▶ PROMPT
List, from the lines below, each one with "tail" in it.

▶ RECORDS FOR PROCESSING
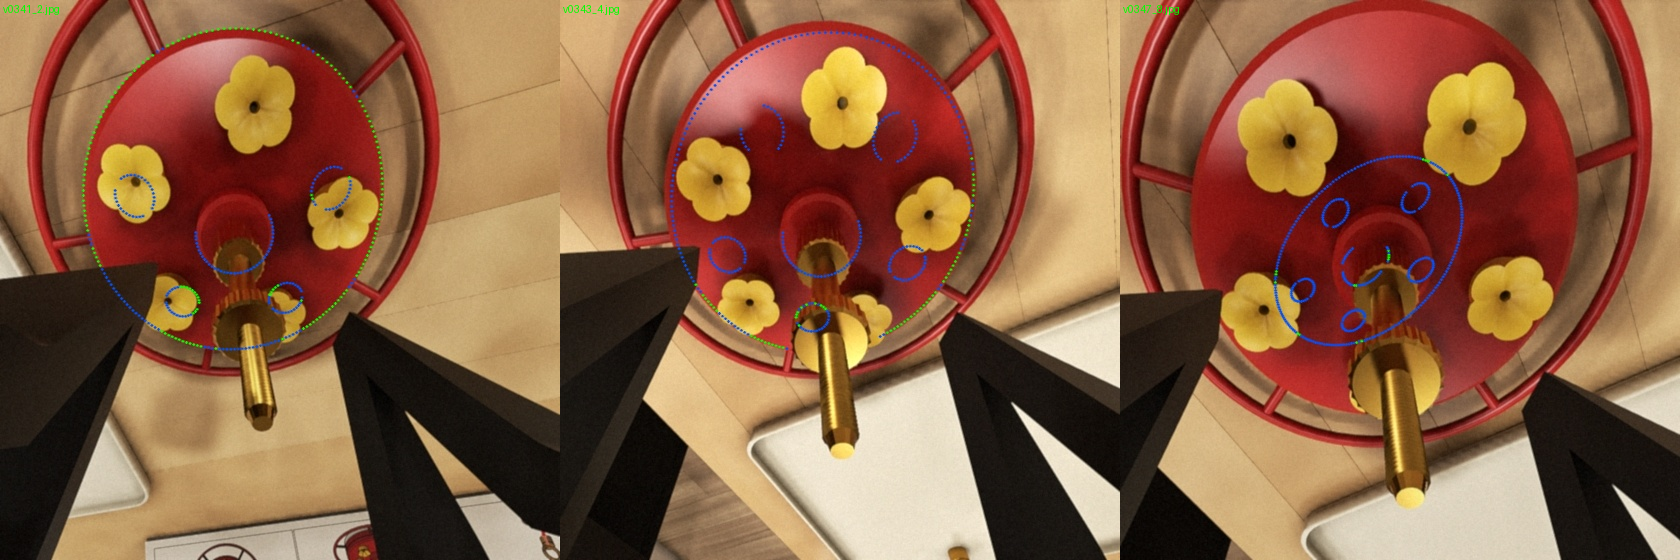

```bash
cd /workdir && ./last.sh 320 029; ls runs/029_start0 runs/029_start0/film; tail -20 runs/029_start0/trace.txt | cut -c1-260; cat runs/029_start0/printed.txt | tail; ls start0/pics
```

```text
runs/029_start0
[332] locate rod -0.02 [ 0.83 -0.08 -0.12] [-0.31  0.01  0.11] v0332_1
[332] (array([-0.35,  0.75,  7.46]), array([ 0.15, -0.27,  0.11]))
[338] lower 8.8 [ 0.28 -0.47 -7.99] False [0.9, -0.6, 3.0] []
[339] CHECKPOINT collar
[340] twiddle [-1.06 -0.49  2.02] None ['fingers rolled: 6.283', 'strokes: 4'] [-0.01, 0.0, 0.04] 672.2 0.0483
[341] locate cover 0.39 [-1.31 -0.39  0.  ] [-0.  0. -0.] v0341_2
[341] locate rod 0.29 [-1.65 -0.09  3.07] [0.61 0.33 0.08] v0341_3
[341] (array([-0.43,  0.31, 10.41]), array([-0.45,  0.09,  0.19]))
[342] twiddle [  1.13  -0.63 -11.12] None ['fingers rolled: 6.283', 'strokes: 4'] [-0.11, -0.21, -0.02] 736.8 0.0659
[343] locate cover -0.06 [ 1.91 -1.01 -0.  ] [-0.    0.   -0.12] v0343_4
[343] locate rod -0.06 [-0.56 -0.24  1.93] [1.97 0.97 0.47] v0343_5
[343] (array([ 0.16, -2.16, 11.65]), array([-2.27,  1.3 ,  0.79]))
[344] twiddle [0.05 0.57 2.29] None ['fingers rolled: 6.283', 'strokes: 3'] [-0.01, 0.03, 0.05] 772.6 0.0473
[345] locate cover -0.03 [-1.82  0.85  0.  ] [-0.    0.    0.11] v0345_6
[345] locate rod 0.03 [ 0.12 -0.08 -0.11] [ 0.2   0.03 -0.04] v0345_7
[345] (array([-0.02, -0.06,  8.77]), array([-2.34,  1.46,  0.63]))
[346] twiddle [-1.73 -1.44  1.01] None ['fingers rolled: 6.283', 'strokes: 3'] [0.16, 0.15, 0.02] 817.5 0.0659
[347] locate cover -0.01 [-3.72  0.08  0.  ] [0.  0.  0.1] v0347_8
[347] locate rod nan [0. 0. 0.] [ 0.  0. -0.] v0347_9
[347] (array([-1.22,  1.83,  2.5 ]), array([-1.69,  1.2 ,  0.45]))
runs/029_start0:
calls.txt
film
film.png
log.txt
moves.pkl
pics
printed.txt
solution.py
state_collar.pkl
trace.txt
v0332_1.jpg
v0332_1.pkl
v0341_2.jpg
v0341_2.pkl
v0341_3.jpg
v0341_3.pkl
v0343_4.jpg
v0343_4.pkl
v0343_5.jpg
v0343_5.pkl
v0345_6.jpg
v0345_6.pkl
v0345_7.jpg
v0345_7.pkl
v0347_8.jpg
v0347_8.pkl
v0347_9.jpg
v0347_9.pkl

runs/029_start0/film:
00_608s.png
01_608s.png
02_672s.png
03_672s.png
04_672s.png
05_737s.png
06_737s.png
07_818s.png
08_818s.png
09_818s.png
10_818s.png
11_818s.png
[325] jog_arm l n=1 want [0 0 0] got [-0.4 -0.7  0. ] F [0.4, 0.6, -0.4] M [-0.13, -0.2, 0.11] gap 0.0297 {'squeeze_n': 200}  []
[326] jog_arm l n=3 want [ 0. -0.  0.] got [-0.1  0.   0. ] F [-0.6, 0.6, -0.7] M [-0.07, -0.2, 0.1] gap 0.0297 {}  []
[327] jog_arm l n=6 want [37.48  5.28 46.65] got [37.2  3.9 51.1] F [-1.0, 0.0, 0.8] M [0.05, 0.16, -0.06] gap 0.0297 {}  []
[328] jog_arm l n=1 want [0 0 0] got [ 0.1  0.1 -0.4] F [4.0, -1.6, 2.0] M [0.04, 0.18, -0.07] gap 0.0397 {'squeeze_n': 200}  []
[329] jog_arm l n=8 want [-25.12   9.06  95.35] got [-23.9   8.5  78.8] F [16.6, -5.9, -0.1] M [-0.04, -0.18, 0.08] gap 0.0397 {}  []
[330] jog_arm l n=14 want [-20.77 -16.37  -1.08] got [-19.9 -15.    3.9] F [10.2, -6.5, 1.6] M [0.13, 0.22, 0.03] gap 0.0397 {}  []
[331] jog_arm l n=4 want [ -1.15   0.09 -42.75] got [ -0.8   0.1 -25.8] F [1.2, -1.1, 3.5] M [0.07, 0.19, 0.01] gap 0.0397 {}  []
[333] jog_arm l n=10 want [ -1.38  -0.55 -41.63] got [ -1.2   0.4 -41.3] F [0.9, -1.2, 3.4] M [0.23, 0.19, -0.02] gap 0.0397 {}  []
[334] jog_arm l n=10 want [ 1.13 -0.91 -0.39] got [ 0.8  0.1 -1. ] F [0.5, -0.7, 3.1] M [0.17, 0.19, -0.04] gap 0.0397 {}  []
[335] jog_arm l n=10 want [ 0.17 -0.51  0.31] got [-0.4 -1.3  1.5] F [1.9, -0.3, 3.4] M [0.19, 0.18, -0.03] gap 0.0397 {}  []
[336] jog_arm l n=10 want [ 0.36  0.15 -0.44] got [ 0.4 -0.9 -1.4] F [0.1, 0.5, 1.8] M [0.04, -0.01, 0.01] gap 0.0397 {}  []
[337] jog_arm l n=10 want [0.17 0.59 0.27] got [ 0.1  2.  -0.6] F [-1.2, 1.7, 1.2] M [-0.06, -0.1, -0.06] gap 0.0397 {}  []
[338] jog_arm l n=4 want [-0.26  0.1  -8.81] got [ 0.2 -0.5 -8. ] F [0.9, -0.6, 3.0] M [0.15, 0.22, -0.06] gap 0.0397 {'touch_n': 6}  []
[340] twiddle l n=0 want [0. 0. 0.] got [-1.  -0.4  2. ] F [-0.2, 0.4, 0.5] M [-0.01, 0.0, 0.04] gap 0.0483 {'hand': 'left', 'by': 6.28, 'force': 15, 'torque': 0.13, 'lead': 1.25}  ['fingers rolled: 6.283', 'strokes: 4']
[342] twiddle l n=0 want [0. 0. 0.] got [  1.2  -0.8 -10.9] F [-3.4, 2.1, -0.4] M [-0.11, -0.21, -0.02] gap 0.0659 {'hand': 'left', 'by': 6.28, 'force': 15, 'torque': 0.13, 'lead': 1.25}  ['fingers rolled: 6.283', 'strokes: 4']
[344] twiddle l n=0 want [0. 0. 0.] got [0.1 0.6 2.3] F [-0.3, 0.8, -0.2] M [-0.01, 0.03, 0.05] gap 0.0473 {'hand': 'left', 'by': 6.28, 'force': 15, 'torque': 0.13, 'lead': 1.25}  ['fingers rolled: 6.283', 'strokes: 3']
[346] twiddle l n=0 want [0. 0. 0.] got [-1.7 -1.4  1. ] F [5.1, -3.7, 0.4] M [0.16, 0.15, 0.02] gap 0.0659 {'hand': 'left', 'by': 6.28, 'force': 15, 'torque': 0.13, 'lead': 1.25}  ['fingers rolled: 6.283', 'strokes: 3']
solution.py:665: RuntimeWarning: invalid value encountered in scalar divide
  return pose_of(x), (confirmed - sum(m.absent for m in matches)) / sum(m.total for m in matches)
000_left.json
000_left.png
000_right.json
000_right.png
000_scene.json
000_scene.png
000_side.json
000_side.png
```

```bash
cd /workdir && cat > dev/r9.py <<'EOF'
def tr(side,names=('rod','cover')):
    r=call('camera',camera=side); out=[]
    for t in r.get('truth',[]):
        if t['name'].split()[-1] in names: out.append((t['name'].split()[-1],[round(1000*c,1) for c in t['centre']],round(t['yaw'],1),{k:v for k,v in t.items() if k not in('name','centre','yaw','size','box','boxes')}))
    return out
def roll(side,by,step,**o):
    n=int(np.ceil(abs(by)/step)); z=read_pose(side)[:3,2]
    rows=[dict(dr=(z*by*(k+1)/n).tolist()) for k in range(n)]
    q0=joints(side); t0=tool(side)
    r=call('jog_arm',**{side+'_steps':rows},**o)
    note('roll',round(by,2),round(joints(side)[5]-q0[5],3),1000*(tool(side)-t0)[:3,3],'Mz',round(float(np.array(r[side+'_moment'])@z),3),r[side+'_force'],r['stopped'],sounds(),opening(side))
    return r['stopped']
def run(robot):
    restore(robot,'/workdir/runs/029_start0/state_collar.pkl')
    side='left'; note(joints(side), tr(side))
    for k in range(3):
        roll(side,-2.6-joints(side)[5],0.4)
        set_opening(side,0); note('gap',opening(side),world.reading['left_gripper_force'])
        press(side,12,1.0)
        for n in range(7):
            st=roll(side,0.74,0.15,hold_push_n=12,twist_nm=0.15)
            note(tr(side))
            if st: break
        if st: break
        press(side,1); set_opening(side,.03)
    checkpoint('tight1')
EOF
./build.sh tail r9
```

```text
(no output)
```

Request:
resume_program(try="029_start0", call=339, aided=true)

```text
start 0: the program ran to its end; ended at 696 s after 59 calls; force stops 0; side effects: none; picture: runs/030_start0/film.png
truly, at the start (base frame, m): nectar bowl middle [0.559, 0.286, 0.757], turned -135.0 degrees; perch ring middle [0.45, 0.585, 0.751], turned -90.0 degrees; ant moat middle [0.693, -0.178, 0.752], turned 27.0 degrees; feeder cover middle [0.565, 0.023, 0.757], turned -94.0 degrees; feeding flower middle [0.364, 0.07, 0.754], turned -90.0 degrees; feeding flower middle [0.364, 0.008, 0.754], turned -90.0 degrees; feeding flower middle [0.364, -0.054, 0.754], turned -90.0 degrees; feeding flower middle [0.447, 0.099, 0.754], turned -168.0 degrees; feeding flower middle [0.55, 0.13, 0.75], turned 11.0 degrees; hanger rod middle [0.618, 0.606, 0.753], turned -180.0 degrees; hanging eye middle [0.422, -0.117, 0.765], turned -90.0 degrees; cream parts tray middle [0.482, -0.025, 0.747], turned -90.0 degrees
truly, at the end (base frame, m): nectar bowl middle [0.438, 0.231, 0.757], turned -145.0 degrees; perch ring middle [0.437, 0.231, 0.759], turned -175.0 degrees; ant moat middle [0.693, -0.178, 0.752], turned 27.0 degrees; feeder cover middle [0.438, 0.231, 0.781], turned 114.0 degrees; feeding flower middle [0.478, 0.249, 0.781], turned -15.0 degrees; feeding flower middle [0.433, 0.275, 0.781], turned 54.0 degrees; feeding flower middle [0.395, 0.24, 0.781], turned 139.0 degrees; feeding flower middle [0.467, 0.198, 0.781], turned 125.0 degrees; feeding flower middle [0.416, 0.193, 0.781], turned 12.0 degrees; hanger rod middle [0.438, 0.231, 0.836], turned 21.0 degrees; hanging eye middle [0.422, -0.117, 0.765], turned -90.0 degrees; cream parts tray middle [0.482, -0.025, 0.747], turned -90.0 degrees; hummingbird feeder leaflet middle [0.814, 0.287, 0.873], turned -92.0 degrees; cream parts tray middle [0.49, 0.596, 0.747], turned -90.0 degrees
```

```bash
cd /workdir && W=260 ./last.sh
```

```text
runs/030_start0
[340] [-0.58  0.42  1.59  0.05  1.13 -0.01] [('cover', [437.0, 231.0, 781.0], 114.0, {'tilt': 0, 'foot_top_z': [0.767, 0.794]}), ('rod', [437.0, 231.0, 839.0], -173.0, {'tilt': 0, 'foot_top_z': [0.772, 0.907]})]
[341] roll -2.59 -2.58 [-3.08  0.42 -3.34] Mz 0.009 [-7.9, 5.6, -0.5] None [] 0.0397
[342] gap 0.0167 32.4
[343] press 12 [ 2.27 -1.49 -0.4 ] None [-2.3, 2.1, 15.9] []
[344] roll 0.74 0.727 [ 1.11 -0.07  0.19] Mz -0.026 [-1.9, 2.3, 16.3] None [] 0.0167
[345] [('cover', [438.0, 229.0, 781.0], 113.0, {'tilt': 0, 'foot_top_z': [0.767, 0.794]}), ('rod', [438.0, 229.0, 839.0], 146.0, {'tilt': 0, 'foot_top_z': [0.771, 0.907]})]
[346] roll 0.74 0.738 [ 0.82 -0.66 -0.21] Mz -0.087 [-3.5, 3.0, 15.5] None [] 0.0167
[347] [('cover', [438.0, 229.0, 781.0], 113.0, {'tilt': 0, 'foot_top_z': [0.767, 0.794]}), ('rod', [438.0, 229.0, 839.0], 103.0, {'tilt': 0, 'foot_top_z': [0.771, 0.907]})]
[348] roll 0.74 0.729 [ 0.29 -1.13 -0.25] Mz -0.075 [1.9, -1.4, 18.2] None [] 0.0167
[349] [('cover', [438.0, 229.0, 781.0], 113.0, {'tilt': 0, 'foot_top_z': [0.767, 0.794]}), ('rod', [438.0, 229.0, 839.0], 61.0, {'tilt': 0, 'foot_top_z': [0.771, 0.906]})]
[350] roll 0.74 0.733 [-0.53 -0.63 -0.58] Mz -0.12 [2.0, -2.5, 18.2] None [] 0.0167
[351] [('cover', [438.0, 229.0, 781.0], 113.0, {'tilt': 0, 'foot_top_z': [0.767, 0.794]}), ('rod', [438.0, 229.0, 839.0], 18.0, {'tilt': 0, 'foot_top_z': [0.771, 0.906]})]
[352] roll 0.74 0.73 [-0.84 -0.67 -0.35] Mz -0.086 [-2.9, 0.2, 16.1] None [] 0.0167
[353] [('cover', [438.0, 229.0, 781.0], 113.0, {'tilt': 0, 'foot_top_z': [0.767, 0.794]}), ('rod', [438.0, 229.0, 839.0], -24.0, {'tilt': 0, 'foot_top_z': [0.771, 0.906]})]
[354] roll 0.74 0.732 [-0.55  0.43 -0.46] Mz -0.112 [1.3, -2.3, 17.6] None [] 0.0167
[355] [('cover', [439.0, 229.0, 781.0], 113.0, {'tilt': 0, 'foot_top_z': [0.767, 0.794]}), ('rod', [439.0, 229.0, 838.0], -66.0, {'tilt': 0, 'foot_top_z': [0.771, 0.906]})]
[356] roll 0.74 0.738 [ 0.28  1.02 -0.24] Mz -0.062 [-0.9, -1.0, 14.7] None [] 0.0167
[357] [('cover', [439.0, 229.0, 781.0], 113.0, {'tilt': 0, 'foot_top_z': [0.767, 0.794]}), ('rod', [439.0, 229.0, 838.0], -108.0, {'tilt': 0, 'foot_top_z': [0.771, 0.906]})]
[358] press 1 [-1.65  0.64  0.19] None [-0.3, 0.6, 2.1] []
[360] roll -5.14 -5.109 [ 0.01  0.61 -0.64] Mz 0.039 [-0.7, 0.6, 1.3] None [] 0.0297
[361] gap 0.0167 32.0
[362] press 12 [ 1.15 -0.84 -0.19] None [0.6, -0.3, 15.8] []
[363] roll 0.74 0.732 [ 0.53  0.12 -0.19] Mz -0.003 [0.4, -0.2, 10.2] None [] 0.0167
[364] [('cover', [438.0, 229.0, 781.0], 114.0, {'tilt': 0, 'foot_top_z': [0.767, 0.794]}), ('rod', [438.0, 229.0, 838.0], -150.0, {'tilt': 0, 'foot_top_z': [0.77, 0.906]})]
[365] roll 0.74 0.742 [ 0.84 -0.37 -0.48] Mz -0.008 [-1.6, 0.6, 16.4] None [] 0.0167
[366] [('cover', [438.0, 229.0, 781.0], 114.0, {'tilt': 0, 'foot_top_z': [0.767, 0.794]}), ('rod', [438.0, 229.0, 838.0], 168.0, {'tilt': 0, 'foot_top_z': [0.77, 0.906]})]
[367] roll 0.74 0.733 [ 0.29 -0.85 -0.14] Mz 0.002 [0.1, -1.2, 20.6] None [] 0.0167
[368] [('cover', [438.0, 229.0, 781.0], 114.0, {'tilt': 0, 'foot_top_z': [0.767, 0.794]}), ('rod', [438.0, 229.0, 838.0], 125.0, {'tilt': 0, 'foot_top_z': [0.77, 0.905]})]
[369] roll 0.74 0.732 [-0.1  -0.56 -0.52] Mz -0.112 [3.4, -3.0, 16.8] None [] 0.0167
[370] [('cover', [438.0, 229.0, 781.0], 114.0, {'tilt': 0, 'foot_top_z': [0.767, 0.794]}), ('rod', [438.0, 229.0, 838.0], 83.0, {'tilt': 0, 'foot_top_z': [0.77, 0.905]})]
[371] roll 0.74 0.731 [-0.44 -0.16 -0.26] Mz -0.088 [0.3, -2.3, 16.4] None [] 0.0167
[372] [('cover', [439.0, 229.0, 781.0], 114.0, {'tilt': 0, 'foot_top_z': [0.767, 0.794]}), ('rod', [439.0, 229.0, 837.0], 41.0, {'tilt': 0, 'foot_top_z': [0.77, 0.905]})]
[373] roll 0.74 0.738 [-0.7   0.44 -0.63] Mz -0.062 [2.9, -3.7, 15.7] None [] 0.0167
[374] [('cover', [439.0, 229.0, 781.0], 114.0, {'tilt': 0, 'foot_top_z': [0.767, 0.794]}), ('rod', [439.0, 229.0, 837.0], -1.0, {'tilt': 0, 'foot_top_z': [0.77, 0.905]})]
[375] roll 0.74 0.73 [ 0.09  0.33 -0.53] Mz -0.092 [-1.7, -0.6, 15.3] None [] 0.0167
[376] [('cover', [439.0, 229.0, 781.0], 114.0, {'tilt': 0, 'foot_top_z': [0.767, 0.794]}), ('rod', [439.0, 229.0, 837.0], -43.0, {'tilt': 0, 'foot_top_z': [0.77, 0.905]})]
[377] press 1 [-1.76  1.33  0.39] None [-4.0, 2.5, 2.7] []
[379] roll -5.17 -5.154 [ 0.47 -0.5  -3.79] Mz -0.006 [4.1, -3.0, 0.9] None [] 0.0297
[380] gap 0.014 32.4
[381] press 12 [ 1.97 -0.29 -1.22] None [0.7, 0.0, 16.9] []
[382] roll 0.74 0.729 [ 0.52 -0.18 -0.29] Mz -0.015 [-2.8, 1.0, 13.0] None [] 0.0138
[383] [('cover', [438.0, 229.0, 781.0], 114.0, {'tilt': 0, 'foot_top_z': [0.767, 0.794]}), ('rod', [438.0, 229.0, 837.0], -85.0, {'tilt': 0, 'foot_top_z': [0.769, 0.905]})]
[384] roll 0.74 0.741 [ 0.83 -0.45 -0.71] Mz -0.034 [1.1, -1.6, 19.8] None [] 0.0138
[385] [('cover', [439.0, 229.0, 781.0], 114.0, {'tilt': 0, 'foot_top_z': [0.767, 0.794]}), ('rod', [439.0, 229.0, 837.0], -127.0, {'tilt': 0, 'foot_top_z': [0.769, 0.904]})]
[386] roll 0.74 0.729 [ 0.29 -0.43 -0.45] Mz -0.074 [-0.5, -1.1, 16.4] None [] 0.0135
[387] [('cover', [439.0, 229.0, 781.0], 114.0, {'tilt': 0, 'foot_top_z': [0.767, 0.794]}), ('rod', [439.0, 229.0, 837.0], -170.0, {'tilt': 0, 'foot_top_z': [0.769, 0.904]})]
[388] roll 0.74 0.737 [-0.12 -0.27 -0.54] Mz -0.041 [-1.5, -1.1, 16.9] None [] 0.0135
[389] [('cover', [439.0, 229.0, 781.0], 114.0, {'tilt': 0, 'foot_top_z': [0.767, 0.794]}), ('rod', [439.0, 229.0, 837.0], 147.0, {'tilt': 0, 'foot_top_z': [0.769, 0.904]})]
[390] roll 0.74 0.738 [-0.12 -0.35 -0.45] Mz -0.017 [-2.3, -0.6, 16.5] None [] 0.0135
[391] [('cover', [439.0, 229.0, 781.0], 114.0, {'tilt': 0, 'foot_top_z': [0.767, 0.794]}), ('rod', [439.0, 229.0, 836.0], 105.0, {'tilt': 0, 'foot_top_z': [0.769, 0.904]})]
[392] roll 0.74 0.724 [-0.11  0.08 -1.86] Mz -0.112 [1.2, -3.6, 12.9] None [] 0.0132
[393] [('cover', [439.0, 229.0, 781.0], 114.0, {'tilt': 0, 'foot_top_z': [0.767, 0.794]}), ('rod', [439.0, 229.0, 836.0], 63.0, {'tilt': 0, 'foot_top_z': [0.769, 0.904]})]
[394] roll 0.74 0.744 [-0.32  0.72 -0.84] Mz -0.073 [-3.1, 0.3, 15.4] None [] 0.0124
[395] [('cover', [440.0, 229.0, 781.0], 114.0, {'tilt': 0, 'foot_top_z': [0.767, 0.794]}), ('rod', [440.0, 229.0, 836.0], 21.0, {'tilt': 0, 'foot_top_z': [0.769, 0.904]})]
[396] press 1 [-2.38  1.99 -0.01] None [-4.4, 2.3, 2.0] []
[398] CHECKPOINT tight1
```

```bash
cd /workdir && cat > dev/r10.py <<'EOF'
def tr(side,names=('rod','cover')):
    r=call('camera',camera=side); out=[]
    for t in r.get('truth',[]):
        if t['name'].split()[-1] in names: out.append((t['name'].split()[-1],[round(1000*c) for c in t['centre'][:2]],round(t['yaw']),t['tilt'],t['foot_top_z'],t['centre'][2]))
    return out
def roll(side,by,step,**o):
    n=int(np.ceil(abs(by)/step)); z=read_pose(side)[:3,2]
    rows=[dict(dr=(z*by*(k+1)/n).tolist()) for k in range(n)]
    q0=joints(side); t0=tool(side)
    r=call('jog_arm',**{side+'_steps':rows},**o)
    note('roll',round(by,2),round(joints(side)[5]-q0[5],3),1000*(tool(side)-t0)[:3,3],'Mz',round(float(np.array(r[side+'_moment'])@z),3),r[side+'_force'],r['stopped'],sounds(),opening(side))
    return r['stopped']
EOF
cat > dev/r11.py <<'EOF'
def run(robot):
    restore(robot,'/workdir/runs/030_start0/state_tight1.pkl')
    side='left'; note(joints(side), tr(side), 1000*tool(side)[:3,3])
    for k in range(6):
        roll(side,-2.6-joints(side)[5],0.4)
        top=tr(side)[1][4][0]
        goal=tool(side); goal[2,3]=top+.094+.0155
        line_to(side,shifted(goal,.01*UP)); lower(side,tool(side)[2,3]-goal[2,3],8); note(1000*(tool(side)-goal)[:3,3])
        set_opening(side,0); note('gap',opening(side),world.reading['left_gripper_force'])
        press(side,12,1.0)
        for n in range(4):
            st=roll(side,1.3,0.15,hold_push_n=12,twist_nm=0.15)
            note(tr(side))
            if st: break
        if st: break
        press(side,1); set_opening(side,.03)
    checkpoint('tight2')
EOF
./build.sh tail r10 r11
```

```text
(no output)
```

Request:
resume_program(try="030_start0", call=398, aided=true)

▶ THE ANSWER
cd /workdir && ./last.sh 320 029; ls runs/029_start0 runs/029_start0/film; tail -20 runs/029_start0/trace.txt | cut -c1-260; cat runs/029_start0/printed.txt | tail; ls start0/pics
./build.sh tail r9
./build.sh tail r10 r11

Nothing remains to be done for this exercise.